フィットはなぜ売れ行きが伸び悩んでいるのか? マイナーチェンジ&RS投入でテコ入れなるか!?

■フィット伸び悩みの理由とは

伸び悩みの理由のひとつが、さっぱりし過ぎて少し頼りない内外装にある。乗ればわかる魅力があるだけに、外見の印象で敬遠されているのは残念
伸び悩みの理由のひとつが、さっぱりし過ぎて少し頼りない内外装にある。乗ればわかる魅力があるだけに、外見の印象で敬遠されているのは残念

 なぜフィットは、ここまで売れないのか。この背景には複数の理由がある。

 まずは外観だ。フィットは現行型になって、視界を前後左右ともに向上させた。ボディの先端にあるAピラー(柱)は、実際にはフロントウインドウの窓枠で、細くデザインされている。ボディ剛性は、その後ろ側のドアミラーに隣接したピラーで保つが、外観の見栄えは少し頼りない。フロントマスクも賛否両論だ。

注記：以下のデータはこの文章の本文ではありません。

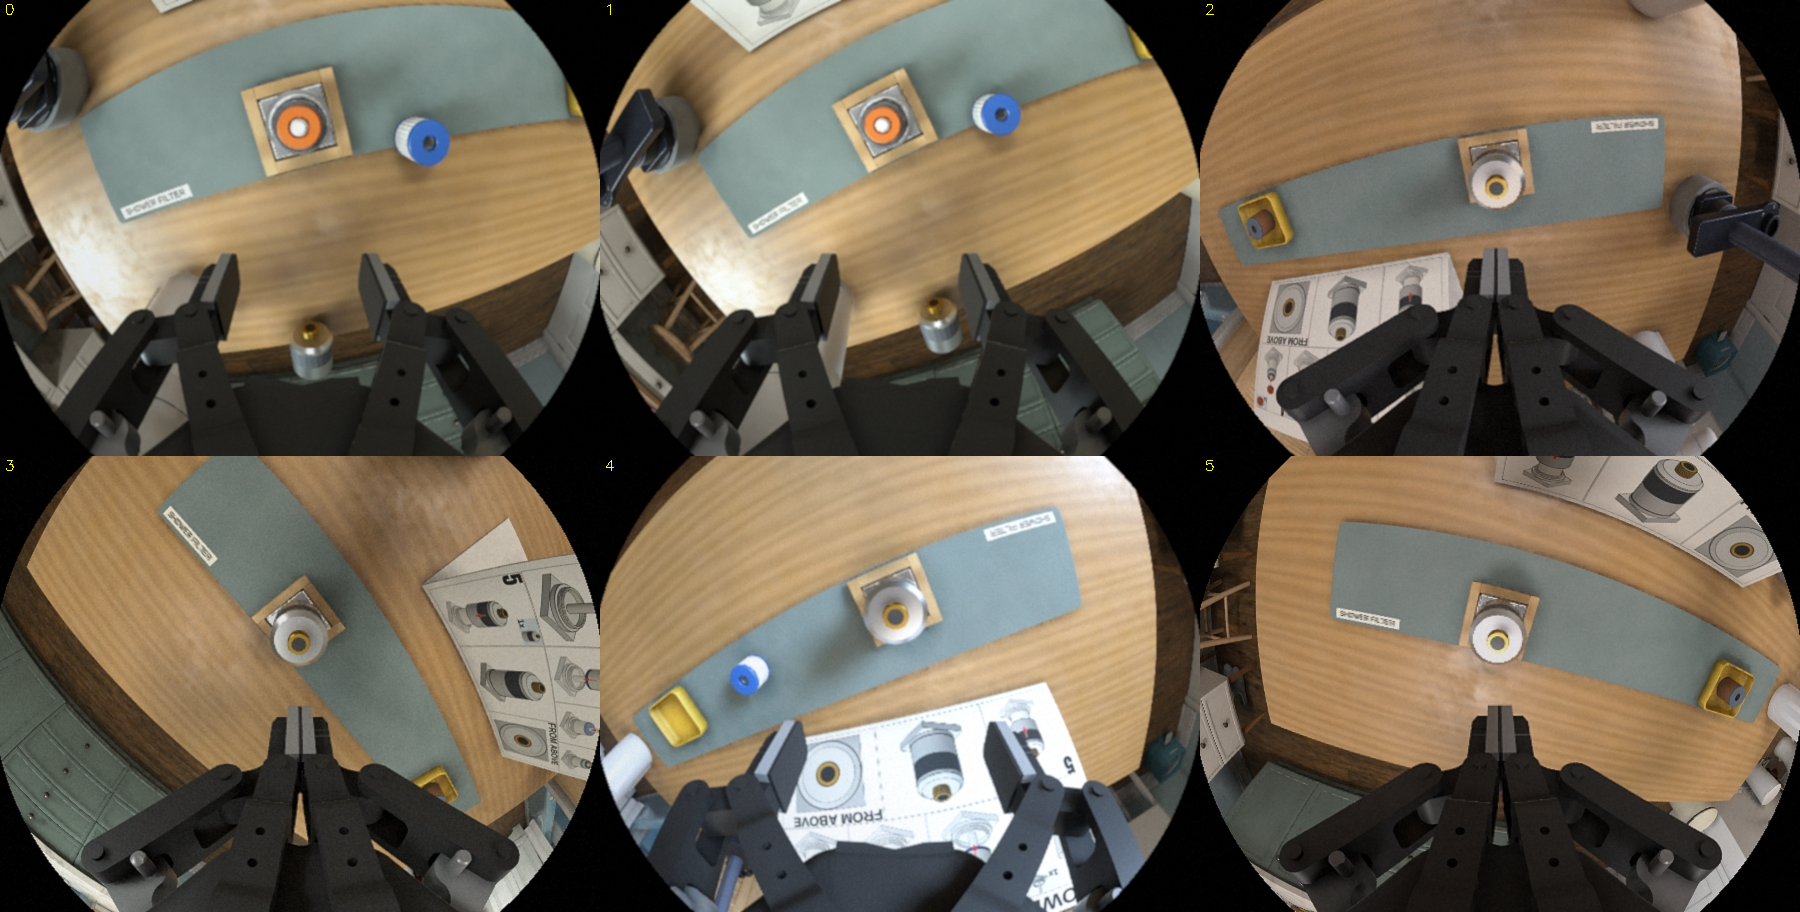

 内装も同様だ。現行型はインパネの上面を平らに仕上げ、細い窓枠と相まって、前方視界が優れている。その代わり質感やボリューム感の演出が難しい。2本スポークのステアリングホイールも、メーターなどの視認性は向上するが、見栄えは物足りない印象を受ける。

 ハイブリッドのe:HEVは、エンジンが発電を行い、駆動はモーターが受け持つ。そのためにアクセル操作に対する反応が機敏で加速は滑らかだが、WLTCモード燃費は、売れ筋グレードで見ると27.4~28.6km/Lだ。ライバル車になるヤリスハイブリッドの35.4~36km/Lに比べて見劣りする。

 グレード構成も分かりにくい。現行型はグレードとメーカーオプションの組み合わせ総数を減らすことも視野に入れ、グレードを5種類と豊富に用意する代わりに、メーカーオプションを削減した。

 そこで設定されたネスと呼ばれるグレードが曖昧だ。SUV風のクロスターをベースに、外装パーツをホームに近付けた内容になる。メーカーは「スポーティ指向のグレード」と説明したが、以前のRSに比べて魅力が分かりにくい。

 それでも現行フィットは「乗ると良いクルマ」だ。e:HEVは加速が滑らかで静粛性も優れ、コンパクトカーでは乗り心地も快適だ。視界も良いから運転しやすい。

 さらに全長が4m以下で、全高を立体駐車場が使いやすい高さに抑えたコンパクトカーでは、車内が最も広い。後席の居住性はミドルセダン並みで、燃料タンクを前席の下に搭載するから、後席を床面へ落とし込むように畳むと大容量の荷室に変更できる。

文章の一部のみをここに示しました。